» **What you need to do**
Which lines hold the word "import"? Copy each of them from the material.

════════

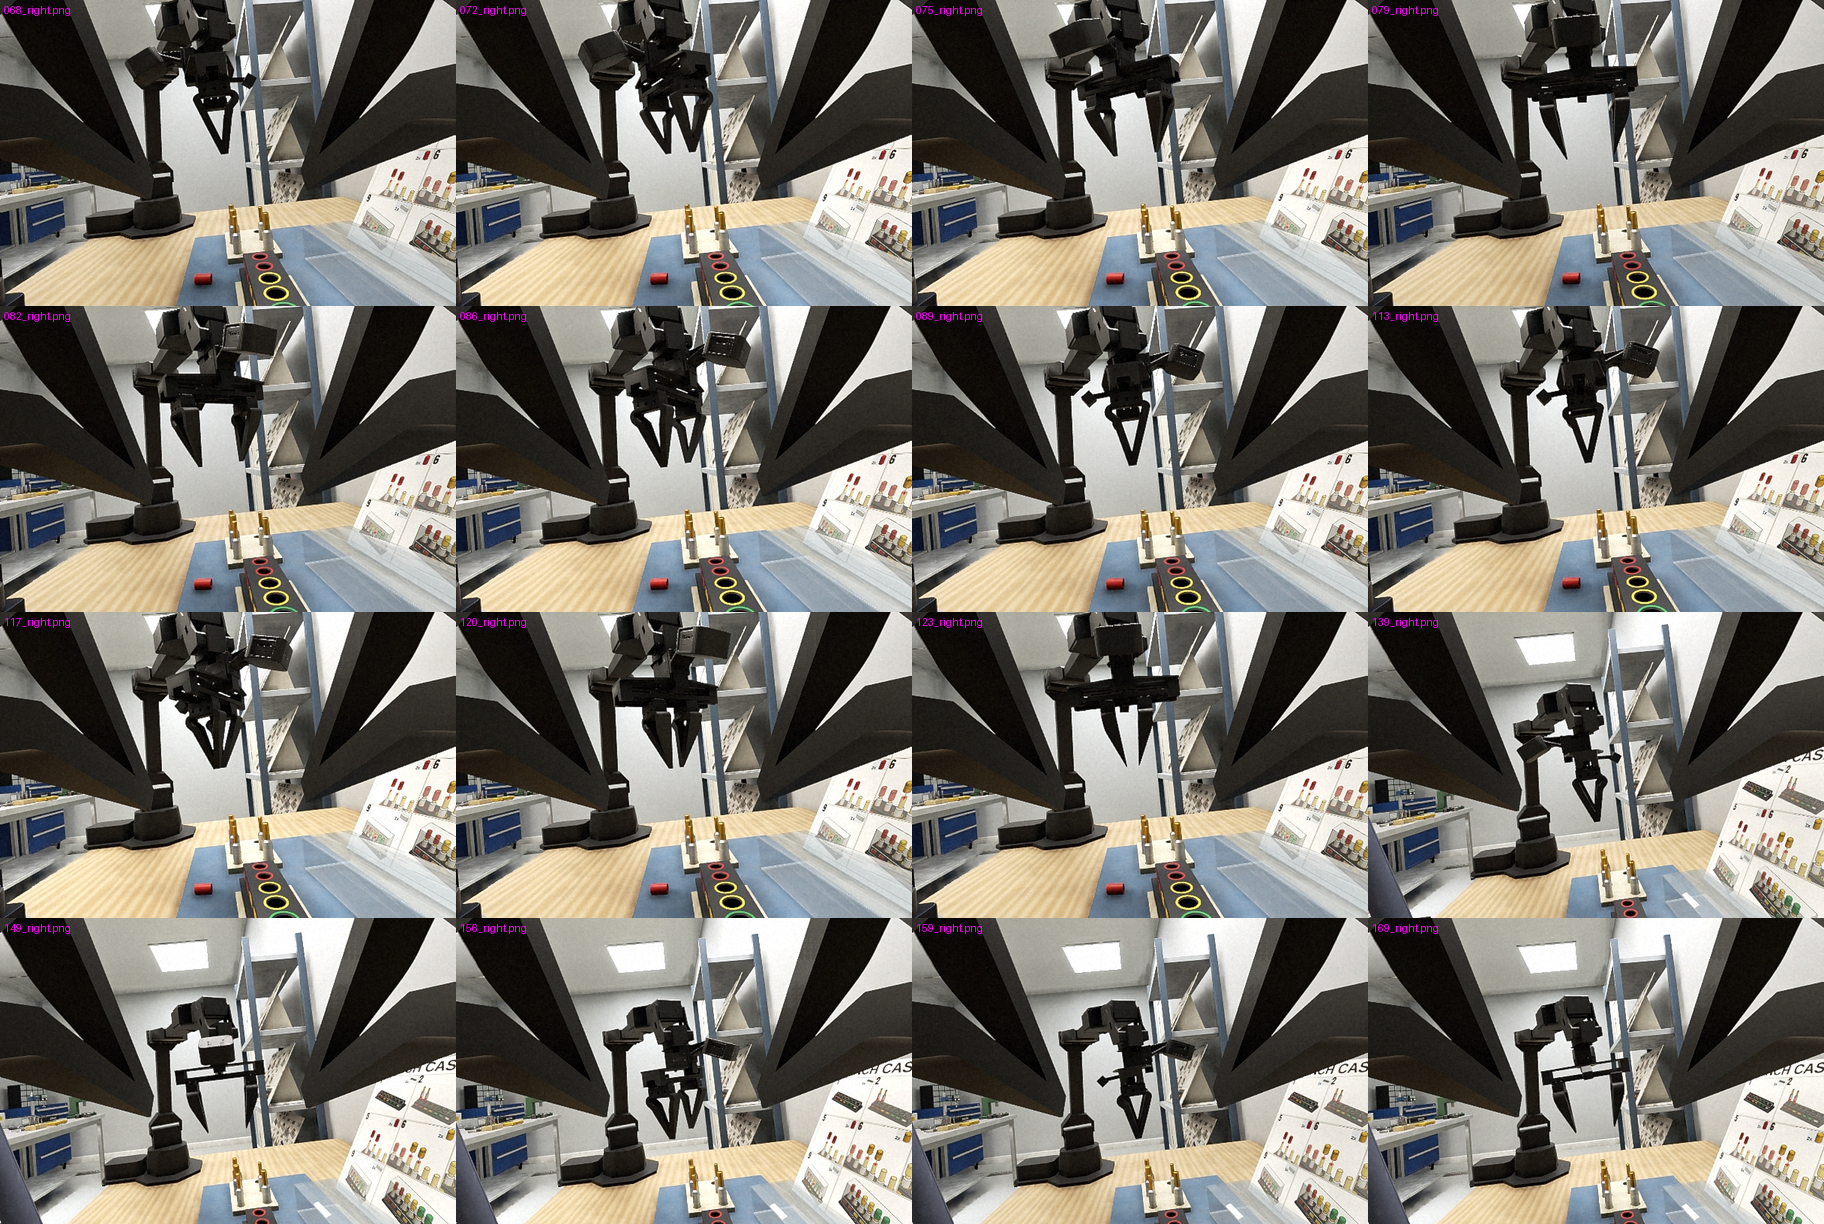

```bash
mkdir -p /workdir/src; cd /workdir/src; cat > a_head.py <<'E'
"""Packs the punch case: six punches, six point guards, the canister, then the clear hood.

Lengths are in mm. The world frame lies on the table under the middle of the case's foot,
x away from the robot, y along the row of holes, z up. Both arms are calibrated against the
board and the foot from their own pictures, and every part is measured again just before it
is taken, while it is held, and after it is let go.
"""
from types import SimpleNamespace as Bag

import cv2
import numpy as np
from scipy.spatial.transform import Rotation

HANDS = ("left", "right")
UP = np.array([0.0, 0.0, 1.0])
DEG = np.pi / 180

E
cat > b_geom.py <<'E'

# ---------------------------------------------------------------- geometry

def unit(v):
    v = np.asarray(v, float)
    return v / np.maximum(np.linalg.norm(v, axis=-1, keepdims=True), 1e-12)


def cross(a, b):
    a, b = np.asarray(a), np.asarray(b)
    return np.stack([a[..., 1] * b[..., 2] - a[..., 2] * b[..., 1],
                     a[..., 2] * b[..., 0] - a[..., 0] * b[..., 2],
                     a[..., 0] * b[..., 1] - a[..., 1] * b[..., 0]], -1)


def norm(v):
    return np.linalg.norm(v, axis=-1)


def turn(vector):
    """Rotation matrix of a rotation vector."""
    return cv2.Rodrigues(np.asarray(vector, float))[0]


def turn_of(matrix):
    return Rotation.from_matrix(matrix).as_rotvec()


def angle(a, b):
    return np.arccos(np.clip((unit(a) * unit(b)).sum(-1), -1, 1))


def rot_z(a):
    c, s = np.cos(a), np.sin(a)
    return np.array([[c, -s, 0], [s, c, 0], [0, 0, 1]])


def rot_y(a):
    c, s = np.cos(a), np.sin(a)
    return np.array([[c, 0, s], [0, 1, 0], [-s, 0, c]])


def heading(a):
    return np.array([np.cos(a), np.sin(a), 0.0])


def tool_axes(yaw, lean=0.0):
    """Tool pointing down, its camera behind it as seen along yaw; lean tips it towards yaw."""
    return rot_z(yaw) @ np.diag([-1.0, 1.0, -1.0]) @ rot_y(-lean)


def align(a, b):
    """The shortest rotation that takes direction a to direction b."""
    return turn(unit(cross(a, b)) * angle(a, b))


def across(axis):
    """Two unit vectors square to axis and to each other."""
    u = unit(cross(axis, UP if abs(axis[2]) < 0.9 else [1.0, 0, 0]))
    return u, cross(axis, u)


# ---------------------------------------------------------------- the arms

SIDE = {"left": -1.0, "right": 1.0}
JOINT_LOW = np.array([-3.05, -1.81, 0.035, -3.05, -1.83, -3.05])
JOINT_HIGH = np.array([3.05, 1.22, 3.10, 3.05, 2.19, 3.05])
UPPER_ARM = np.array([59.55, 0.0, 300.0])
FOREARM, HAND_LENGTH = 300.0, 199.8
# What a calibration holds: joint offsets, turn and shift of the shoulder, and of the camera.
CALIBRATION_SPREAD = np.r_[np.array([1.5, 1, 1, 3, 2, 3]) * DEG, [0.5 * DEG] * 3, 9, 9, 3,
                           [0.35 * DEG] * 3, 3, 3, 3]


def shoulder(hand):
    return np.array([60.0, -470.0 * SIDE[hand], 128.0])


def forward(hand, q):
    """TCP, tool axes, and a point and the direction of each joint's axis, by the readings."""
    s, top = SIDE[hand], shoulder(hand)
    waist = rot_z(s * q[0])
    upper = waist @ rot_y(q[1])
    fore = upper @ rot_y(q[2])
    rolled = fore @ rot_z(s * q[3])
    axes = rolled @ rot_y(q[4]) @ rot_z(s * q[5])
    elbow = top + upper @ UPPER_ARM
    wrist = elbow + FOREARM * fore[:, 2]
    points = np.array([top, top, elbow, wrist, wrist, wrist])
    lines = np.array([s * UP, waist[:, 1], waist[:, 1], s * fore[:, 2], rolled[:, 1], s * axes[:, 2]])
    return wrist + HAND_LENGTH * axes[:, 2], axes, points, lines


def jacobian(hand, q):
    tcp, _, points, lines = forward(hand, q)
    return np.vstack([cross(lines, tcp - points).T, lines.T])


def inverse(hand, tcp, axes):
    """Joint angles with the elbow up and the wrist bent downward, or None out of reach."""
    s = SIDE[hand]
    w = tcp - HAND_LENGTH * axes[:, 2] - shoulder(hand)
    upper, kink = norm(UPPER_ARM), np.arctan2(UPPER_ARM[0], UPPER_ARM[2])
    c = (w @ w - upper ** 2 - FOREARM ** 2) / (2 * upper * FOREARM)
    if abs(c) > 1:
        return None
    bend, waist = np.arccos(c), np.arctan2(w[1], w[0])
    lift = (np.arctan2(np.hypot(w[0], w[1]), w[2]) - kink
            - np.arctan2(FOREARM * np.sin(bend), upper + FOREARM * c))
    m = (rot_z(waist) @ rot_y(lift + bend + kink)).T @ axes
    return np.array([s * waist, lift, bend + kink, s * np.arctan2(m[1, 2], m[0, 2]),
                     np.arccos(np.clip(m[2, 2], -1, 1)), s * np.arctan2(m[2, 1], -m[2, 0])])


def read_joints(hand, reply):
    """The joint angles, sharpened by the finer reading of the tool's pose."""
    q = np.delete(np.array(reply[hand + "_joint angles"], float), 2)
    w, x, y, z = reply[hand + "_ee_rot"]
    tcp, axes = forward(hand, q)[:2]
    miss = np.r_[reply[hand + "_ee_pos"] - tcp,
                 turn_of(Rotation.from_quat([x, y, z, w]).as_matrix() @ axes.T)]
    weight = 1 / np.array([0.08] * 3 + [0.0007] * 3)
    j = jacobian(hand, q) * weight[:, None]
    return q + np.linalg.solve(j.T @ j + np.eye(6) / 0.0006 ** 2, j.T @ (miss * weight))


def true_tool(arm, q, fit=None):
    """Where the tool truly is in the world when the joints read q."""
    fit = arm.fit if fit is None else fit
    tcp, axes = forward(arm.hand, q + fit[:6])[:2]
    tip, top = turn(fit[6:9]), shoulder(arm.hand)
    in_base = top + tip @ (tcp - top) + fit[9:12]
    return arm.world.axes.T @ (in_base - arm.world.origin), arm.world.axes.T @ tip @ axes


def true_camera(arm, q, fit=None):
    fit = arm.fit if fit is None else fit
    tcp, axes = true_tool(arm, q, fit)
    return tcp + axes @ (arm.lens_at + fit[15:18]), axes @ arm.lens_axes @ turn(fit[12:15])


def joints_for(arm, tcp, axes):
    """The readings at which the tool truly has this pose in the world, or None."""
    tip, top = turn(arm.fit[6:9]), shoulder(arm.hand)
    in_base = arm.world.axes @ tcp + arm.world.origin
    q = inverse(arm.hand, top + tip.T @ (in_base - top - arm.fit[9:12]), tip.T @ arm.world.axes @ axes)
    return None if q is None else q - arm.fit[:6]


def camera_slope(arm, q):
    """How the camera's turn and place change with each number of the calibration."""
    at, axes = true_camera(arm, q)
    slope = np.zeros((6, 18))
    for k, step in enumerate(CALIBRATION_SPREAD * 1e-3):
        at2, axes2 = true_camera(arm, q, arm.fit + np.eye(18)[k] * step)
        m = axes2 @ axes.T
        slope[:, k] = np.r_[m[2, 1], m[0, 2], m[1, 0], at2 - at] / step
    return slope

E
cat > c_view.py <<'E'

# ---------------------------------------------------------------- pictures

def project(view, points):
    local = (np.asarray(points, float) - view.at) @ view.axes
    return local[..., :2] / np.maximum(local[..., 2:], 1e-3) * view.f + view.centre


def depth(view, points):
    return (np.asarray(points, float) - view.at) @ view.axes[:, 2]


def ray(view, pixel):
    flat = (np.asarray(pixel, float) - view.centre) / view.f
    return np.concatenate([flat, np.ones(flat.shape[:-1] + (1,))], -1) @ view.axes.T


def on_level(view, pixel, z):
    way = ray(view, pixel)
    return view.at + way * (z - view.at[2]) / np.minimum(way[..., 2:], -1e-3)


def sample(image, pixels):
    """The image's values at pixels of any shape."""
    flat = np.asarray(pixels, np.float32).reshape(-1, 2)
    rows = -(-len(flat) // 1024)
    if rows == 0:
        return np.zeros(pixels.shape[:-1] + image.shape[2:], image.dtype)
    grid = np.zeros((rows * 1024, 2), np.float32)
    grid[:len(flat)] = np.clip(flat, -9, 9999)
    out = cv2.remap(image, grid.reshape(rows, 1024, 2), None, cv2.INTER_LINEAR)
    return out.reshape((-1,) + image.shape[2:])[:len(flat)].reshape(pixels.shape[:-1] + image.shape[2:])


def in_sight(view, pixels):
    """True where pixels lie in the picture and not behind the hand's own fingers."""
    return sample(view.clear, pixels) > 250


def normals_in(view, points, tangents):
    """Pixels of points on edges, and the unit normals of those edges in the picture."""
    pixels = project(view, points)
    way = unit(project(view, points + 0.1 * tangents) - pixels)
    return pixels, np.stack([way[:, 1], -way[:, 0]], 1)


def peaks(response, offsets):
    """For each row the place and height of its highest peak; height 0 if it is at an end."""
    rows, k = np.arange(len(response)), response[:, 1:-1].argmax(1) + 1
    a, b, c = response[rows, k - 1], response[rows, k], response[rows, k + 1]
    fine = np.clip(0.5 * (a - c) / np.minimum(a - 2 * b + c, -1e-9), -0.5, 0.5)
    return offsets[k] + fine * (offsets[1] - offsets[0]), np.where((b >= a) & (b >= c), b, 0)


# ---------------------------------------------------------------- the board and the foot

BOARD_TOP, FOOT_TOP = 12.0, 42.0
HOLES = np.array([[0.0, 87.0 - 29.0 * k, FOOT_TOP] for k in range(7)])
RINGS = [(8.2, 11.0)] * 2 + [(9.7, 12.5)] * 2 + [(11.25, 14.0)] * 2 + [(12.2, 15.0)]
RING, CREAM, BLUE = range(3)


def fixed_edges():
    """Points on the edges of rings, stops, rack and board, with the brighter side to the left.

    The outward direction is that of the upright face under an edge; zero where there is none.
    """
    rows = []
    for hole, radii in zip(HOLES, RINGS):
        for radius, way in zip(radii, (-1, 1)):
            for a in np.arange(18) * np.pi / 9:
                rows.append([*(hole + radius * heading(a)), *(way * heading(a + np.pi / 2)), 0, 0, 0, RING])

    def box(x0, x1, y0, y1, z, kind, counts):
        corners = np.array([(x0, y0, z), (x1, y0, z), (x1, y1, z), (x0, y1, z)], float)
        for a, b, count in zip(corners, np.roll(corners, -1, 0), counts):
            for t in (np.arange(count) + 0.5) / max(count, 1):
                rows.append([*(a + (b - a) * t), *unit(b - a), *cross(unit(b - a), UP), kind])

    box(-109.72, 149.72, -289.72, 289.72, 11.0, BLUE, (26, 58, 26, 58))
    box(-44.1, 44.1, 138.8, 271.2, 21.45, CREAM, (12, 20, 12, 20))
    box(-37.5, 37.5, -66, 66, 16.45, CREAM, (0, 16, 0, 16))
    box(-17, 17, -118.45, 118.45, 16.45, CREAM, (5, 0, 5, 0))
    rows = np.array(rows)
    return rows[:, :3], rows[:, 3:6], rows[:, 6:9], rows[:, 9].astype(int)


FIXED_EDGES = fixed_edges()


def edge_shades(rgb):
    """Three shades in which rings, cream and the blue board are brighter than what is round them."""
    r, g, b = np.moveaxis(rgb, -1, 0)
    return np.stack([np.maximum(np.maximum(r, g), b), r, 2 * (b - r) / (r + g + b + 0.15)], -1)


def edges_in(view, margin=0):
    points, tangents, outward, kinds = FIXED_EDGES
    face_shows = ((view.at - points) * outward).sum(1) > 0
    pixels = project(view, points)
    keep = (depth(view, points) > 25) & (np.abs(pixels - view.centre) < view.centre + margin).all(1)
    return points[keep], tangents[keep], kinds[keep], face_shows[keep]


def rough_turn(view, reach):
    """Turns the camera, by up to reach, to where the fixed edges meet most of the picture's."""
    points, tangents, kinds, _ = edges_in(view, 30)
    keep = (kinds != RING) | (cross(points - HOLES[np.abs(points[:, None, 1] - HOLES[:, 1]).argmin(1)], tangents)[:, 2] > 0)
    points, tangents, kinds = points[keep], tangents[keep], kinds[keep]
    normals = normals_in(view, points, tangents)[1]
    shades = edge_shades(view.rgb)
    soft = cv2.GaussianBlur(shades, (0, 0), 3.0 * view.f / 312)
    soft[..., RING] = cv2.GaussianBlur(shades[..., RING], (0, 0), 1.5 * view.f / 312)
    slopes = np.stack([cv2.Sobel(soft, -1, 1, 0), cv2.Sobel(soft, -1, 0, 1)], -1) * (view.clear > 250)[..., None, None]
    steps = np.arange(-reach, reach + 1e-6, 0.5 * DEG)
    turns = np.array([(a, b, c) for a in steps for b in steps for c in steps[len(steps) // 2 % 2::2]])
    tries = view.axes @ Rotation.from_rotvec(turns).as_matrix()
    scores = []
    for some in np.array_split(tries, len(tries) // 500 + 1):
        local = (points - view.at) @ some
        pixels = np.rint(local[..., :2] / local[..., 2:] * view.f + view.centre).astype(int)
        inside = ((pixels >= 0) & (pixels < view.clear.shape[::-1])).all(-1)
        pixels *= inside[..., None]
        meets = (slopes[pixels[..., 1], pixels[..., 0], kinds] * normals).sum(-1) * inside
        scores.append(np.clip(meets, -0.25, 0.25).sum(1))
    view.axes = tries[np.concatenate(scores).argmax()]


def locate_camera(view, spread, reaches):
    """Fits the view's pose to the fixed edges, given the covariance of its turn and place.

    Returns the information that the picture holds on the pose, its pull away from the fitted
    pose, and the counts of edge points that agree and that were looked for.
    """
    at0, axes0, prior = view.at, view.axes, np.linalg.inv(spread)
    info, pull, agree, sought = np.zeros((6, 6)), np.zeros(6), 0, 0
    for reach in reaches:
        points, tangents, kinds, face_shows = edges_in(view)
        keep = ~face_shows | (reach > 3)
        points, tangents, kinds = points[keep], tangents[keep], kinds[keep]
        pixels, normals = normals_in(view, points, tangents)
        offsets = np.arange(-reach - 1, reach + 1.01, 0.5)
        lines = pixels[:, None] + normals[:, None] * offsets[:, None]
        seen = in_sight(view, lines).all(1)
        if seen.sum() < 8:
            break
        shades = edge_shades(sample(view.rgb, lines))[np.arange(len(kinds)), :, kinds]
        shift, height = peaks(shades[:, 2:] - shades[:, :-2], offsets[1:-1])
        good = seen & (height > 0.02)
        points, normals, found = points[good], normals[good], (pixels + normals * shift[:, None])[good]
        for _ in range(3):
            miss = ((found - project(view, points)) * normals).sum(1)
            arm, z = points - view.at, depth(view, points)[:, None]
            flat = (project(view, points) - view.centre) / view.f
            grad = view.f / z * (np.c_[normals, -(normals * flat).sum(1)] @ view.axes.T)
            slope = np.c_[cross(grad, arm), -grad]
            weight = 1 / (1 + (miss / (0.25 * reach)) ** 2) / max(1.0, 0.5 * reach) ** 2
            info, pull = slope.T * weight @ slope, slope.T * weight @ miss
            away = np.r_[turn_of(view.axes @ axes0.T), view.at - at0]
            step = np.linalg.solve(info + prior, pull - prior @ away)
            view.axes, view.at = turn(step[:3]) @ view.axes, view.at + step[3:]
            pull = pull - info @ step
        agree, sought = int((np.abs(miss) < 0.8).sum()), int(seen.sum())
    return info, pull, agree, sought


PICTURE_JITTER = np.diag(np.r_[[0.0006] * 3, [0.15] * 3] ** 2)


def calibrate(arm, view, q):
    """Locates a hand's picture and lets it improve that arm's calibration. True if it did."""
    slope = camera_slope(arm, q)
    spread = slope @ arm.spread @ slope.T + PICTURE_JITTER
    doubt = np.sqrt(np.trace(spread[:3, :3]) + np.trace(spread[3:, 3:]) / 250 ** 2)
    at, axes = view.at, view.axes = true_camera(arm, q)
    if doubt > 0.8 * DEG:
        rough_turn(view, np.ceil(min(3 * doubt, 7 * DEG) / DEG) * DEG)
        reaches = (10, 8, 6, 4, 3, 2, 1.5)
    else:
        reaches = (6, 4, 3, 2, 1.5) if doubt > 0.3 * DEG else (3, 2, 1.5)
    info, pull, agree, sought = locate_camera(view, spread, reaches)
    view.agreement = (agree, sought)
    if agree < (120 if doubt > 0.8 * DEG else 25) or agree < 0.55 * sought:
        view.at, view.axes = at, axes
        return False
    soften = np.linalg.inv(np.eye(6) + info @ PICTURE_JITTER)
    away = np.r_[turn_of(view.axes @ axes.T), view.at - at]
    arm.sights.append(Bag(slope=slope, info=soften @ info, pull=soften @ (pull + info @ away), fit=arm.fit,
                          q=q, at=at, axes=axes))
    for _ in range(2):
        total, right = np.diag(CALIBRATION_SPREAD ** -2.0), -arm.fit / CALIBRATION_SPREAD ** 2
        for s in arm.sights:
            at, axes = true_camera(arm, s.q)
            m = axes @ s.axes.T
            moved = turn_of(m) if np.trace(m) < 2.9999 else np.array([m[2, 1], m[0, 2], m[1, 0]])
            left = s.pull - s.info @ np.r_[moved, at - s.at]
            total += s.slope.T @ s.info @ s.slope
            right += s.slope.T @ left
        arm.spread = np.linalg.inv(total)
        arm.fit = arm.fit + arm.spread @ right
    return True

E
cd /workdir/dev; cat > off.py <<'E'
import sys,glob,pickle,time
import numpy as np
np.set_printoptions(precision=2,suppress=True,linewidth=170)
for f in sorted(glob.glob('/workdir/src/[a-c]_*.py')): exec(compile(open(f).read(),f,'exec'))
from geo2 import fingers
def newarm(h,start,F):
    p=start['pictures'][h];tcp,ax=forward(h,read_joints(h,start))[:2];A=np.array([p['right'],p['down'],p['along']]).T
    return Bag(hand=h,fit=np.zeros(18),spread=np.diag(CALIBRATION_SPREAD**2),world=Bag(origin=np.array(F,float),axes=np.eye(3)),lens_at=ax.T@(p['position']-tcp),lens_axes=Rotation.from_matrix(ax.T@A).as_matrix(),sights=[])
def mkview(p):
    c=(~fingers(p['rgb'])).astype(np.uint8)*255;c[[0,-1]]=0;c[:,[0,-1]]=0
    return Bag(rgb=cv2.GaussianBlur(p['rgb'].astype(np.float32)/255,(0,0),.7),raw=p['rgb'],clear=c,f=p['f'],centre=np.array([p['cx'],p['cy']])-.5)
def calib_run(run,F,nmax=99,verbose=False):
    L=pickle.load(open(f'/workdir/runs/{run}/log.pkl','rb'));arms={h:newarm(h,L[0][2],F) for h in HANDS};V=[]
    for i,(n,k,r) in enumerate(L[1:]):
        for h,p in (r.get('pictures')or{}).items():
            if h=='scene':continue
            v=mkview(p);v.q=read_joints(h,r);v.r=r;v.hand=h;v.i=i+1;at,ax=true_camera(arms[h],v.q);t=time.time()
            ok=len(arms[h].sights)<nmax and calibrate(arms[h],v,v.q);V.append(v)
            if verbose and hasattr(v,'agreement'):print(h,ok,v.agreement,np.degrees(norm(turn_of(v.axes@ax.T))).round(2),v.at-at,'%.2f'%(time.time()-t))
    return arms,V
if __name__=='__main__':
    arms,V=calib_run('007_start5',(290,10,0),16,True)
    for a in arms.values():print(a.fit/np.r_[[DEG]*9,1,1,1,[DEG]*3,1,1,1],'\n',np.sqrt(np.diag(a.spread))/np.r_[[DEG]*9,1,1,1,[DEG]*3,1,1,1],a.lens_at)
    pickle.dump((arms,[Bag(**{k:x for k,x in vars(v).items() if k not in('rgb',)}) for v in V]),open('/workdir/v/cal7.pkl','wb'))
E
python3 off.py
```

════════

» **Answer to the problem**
from types import SimpleNamespace as Bag
import cv2
import numpy as np
from scipy.spatial.transform import Rotation
import sys,glob,pickle,time
import numpy as np
from geo2 import fingers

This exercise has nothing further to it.